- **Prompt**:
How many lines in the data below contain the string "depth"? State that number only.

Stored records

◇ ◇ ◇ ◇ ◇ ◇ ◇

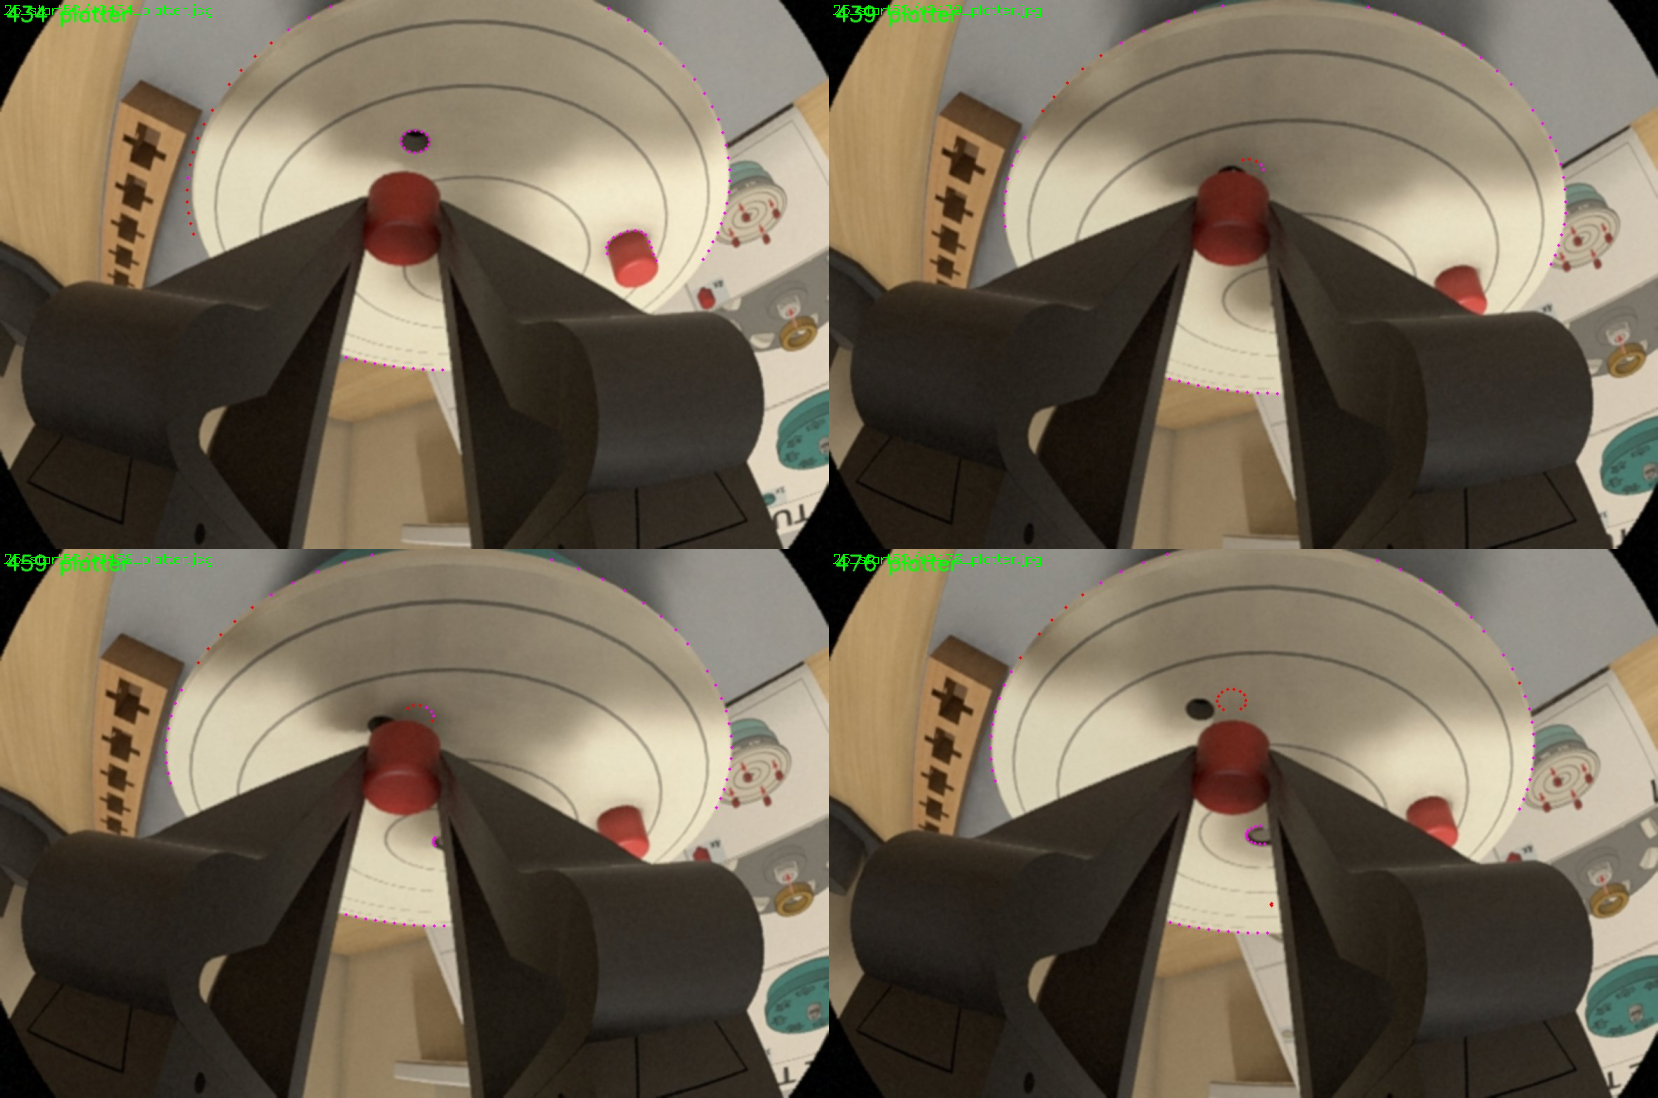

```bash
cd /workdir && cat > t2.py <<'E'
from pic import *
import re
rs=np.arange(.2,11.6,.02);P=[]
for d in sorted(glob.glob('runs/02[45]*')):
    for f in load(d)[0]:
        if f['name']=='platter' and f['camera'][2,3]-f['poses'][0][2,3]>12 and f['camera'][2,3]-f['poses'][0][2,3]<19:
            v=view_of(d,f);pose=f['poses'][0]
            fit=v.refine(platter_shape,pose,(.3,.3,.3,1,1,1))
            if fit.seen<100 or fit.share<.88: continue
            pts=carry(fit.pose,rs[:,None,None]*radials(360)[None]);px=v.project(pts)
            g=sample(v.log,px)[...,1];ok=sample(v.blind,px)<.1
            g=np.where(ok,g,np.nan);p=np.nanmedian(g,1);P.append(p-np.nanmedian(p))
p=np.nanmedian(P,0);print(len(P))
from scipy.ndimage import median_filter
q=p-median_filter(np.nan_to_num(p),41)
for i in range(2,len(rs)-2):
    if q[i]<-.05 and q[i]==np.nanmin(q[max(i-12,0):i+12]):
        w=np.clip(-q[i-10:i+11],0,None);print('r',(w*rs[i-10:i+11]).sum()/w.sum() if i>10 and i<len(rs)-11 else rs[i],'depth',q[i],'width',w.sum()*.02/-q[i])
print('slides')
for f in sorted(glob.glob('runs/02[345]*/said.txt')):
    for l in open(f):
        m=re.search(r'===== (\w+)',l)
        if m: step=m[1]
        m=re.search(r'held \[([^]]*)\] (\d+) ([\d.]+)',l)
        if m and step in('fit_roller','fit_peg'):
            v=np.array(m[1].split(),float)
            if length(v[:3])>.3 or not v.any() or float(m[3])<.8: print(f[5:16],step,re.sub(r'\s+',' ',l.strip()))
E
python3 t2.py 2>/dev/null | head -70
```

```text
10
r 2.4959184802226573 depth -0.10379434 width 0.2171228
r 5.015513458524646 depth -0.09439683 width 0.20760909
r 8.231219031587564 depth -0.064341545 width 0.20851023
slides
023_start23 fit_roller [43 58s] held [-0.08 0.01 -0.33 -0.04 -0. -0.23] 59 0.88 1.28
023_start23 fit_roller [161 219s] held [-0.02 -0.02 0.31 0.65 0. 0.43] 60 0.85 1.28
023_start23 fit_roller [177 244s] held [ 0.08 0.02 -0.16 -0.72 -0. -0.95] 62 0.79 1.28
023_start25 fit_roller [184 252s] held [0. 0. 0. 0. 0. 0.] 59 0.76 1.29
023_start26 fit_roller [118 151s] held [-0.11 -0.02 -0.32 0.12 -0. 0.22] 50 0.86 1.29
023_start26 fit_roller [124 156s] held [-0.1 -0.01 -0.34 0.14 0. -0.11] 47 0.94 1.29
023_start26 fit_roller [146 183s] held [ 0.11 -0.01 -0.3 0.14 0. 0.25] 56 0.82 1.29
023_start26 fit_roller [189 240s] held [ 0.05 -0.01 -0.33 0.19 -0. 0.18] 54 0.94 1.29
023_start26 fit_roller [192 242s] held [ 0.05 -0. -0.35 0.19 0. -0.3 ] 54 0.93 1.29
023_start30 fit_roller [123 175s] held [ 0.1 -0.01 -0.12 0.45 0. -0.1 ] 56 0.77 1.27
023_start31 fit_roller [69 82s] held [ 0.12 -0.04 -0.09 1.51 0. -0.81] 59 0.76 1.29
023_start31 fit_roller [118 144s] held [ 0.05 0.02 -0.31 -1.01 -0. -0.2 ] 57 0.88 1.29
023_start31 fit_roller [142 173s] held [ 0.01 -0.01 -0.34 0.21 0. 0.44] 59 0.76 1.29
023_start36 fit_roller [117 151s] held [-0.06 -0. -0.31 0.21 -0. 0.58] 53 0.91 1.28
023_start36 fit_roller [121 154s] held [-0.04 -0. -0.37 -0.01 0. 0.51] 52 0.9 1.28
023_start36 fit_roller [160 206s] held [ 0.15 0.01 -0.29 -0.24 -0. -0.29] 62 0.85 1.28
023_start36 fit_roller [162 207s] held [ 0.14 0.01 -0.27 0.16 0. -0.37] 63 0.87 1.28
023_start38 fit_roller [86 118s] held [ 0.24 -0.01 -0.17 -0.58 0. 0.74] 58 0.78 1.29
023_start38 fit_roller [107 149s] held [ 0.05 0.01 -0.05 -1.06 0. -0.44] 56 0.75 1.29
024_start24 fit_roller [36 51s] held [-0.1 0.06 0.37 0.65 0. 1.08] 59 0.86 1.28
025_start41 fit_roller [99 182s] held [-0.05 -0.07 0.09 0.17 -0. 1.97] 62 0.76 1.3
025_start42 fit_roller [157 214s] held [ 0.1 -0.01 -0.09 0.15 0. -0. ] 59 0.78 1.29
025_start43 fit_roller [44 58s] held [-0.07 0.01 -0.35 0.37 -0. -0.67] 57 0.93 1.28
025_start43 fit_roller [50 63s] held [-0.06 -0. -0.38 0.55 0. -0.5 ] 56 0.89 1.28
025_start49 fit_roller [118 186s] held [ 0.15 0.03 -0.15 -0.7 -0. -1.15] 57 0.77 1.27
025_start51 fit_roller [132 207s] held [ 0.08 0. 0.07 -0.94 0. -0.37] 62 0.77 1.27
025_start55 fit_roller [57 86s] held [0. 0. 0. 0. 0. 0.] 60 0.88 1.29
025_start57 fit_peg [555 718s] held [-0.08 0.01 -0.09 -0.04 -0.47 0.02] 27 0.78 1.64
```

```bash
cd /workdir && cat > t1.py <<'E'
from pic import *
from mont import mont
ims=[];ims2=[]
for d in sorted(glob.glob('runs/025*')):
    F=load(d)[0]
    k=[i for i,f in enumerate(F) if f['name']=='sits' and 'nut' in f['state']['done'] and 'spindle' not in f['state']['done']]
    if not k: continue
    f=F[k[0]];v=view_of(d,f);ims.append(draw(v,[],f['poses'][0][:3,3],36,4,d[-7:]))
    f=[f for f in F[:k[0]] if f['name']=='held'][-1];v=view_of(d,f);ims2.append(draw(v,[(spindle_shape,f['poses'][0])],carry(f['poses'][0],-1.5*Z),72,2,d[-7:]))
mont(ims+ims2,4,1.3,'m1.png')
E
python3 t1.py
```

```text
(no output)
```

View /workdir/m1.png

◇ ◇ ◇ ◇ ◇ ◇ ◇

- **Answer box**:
4